Zambia and all the other countries in the region run public owned electricity generation and distribution companies. The tax payers essentially own these public institutions and yet the managements of these companies do not see it fit to be accountable to the public.

ZESCO is currently seeking a 66 percent tariff increase and appears to be angling for one time lump some hike in tariffs, but may also settle for a 22 percent per annum tariff increase over three years.

The question that most citizens pose to ZESCO and its management is; why does ZESCO continually request for tariff increases when the company is so poorly managed? Much of the electricity distributed is not properly invoiced for. Much of the revenues for electricity distributed are not collected. Many institutions are supplied electricity on fixed rates which are well below the revenue receipts that ZESCO would have realized if the connections were metred. ZESCO has a top heavy management structure that eats into the revenues far more than the production staff of engineers and technicians. A good case in point is the investment by management in a feasibility study for Kafue Gorge Lower power station that cost the tax payer USD 6 million, or ZMK30 billion. This study to be carried out by the International Finance Company (IFC) was specifically to obtain a USD1.5 billion loan for the project that eventually fell through due to ‘investor pull out’. Hopefully, ZESCO has not parted with the cash because it now serves no purpose. If ZESCO has made this pay out, then the tax payer has lost this huge amount with no recourse to the World Bank or IFC, and almost zero value for the study which will not be acceptable to any other financier, due to the non competitive nature of the process that led to the IFC being given the job. Furthermore, beyond the Western financiers, there is a whole world out there in the East where cheaper financing and more cost efficient studies and assessments can be solicited. ZESCO does not seem to be too interested in those options.

Zambia needs to remove the wool from her eyes and recognize that Electricity is an essential input into our social and economic development programs. ‘Cost Effective’ needs to replace ‘Cost Reflective’. Effective suggests that we want to get things done and move ahead. Reflective suggests that we want to pay the bills even when there may be inefficiencies and down right incompetence in the system.
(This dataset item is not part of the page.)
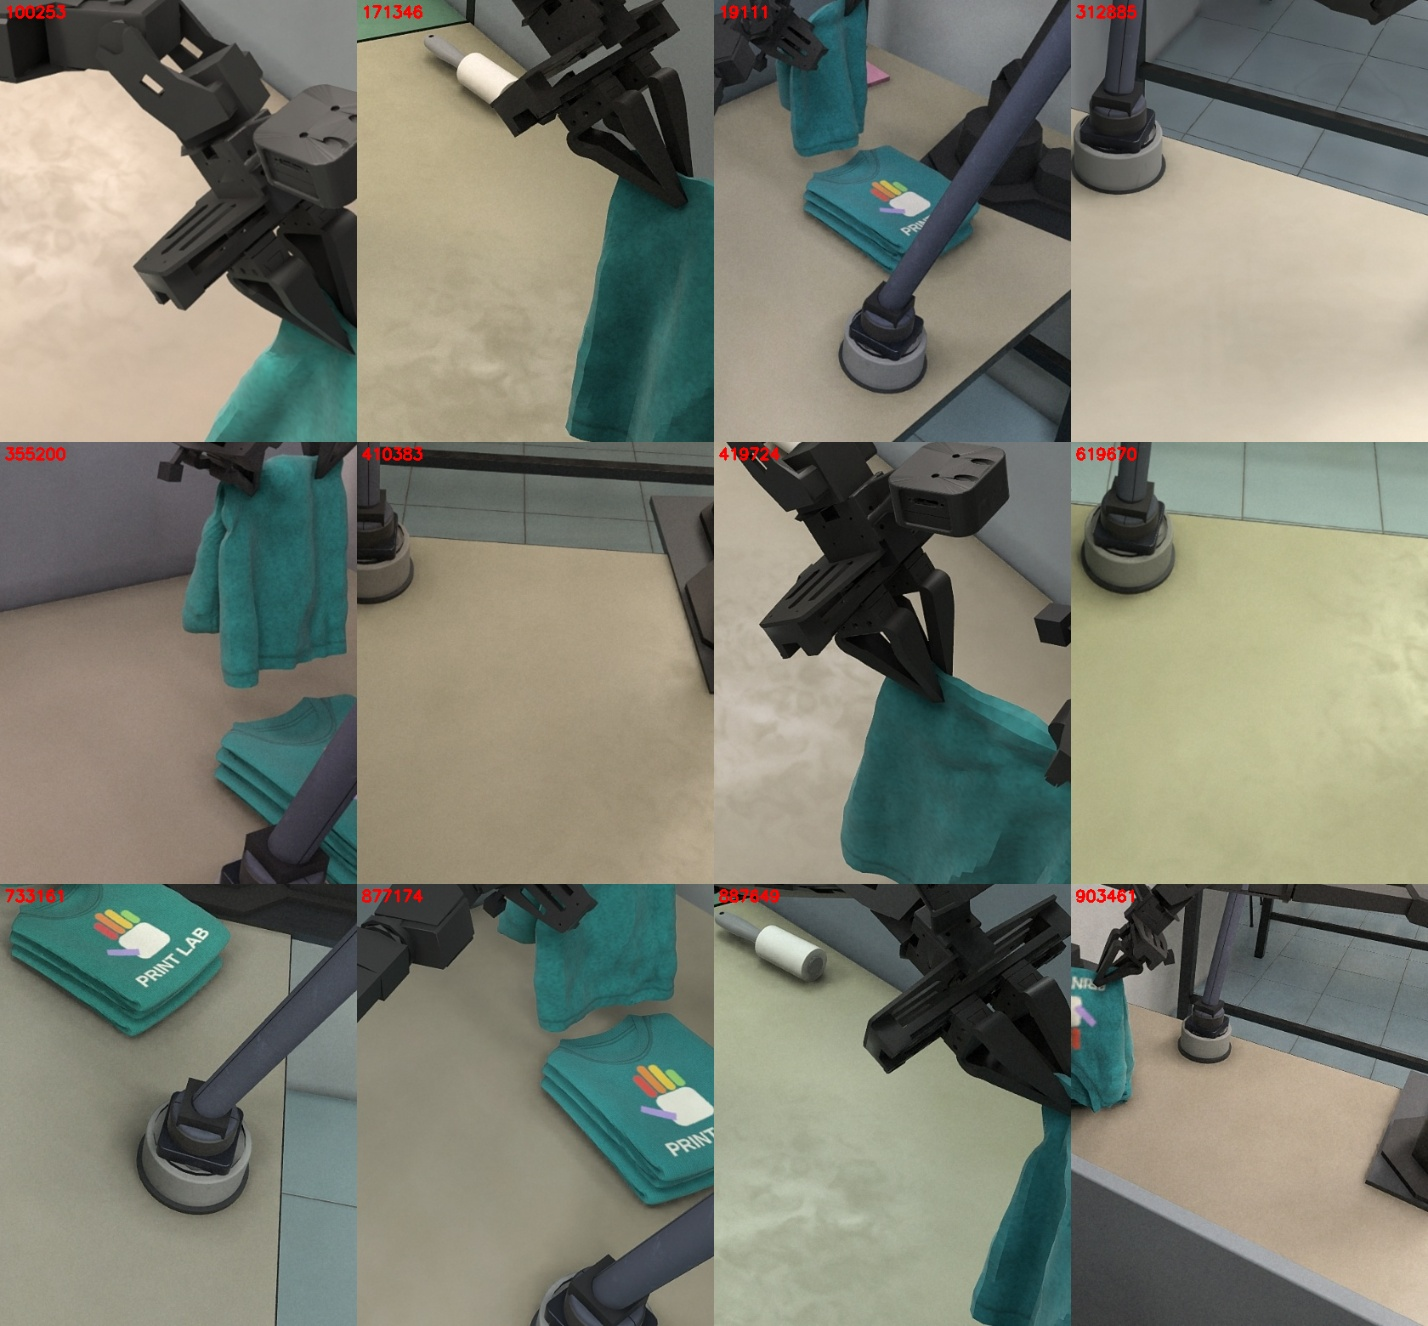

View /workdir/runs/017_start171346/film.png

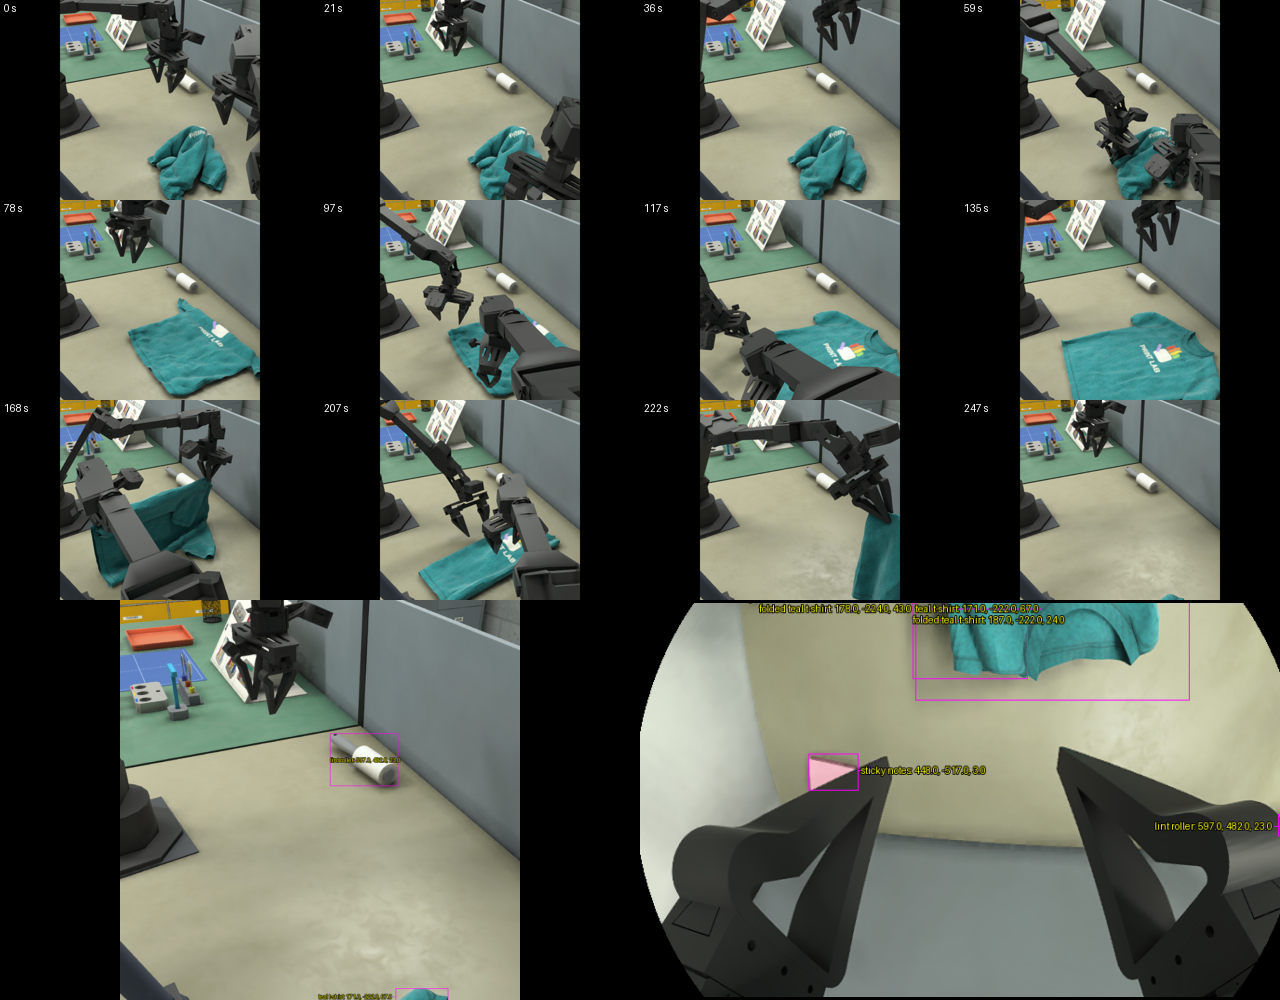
Electricity for all will go a long way to fighting deforestation due to charcoal burning. Electricity at the right price will go along way to reducing the country’s import bill for petroleum fuels, as many machines can use electricity as a fuel substitute, and eventually our railway systems can also run on electricity.

A cursory look at energy companies around the world will reveal that the majority of these institutions are state owned, state run, and state controlled, because of the strategic nature that these institutions have, and their impact on development. The existence of Energy regulators is clear testimony that Energy development and management cannot be left to the whims of private investment, but must be closely monitored and the relevant investments must be made to ensure that the growing economy is supported and facilitated. Interconnector systems between countries are accompanied by ‘Pricing Agreements’ that are negotiated to ensure that industries in both countries are not undermined by exorbitant pricing structures.

Let us make no mistake. The world today is engaged in a scramble for natural resources, food, and energy. It is the responsibility of every country to ensure that these three aspects of development are sensibly harnessed and made to work for the well being of its citizens. In this respect, let us all understand that there should be no paradox about energy. Energy is a catalyst for uplifting the lives of all the citizens in any country, and as such, tax payer’s money should be invested in this fundamental national resource.